ЛЬВОВСКИЙ. Понимаешь, я не знаю насчет текстов, мне не видно, – и ничего особенно отдельного там, наверное, и нет. Это слабый такой разговор – кухонная социология, самоощущение, эти вещи.

ГОРАЛИК. Мой вопрос скорее про историю культуры, про невербализируемое «мы»; для многих ты, наверное, принадлежишь к такому «мы».

ЛЬВОВСКИЙ. Мне изнутри не видно. Я не знаю, к какому «мы» я принадлежу для гипотетического внешнего наблюдателя. Для меня есть некоторые «мы», но оно носит, скорее, поколенческий характер, не связанный с конкретными практиками. «Мы», связанное с практиками, – ну может быть, очень слабое и заведомо транспоколенческое, – но это обычное дело, так бывает. Идентификация с поколением – это про общий опыт переживания событий, который, может быть, на самом деле и не общий, но ты так о нем думаешь и остальные тоже, – а залезть к другому человеку в голову невозможно, можно только посмотреть, как индивидуальная память транслируется дальше. То «мы», которое о практиках письма, с поколенческим связано, мы выше об этом говорили, – но природа этой связи, ее устройство – не очень верифицируемы, хотя в какой-то степени да. В любом случае это не жесткая связь, не детерминирующая: в младшем или старшем поколении могут оказаться люди, так с тобой связанные, а в твоем их может не оказаться.
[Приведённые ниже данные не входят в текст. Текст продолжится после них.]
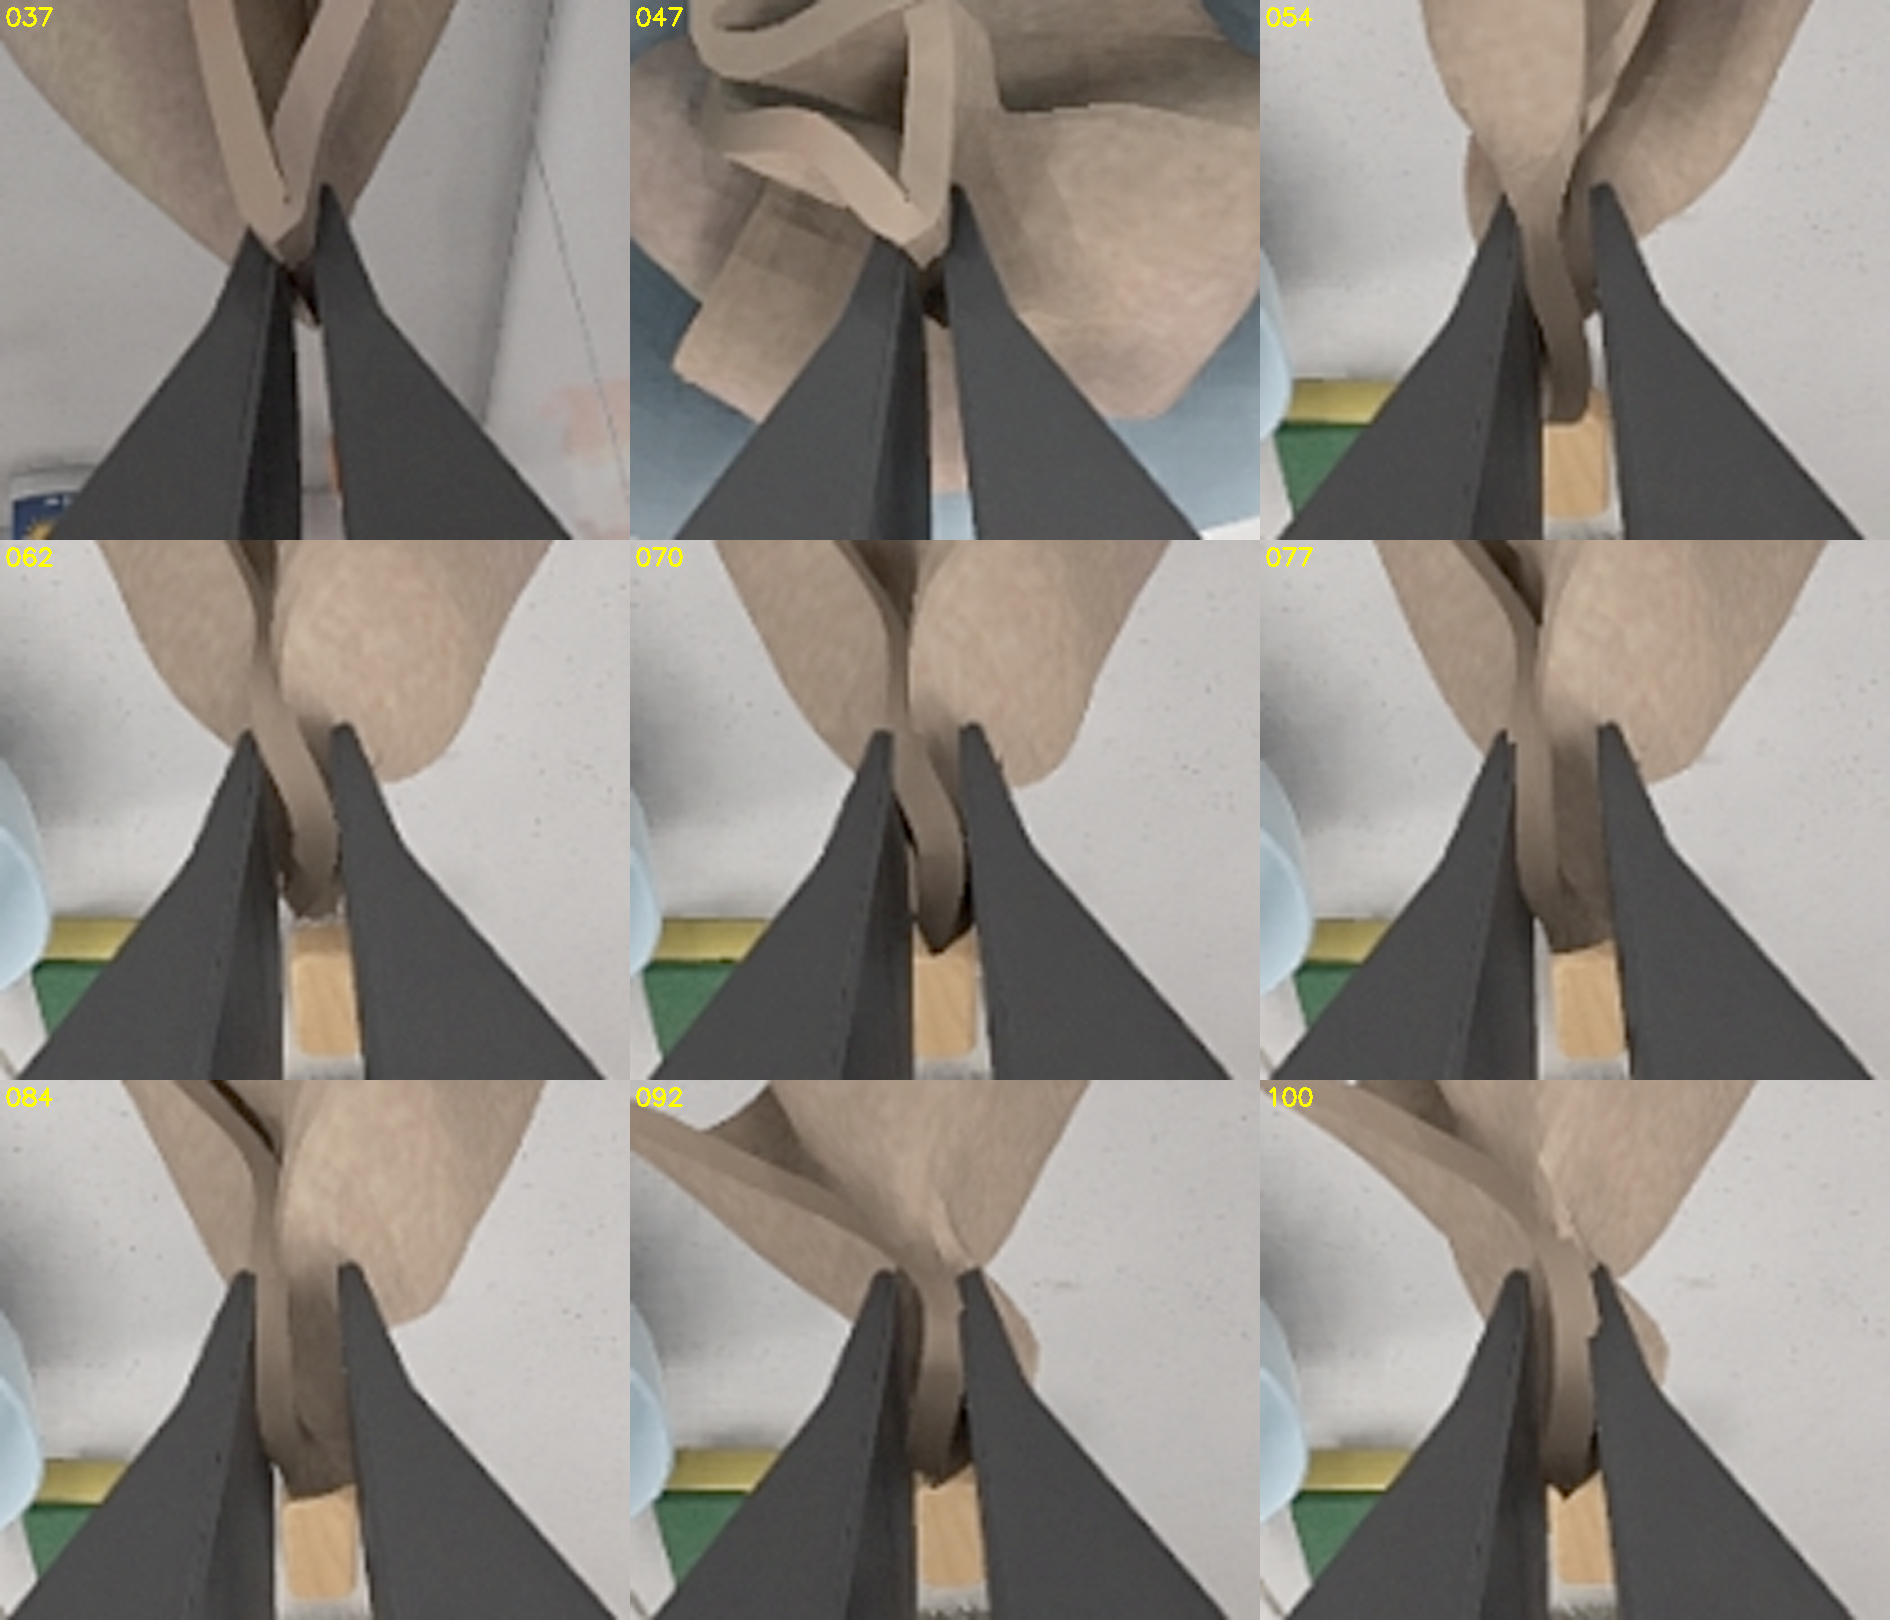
Я описываю сейчас, конечно, просто модель.

ГОРАЛИК. Расскажи про это, если можно.

ЛЬВОВСКИЙ. Ну… вот, скажем, не поэзия per se, а говорение о ней. Мне в какой-то момент – отстоящий от нашего разговора не очень далеко, но достаточно – оказался ближе тот режим, в котором это происходит у младших товарищей. Это, конечно, моя проблема, а не чья-то еще. Положим, этот язык беднее тех индивидуальных, которые изобретаются старшими товарищами (в том же смысле, в каком изобретаются поэтические языки), – но он универсальнее. Вот сейчас, когда мы говорим, мне, во всяком случае применительно к поэзии, важнее стремление к универсальности языка рефлексии, чем задача конструирования бесконечно точной речи. Попытки эти, не пойми меня неправильно, очень плодотворны, или, во всяком случае, бывают очень плодотворны, – но мне кажется, что говорение о поэзии по-русски гораздо сильнее нуждается в размыкании собственного контура. Понятно, что это разные… ну, режимы мышления – и что хорошо бы все происходило одновременно. И в социокультурном смысле это система, наверное, многозадачная, но так многозадачная, знаешь… «Папа, а что такое многозадачность? – Сейчас, подожди, дискета доформатируется, покажу». То есть, да, все происходит одновременно, но на всем одновременно один человек – по крайней мере такой, как я, – сосредоточиться не в состоянии.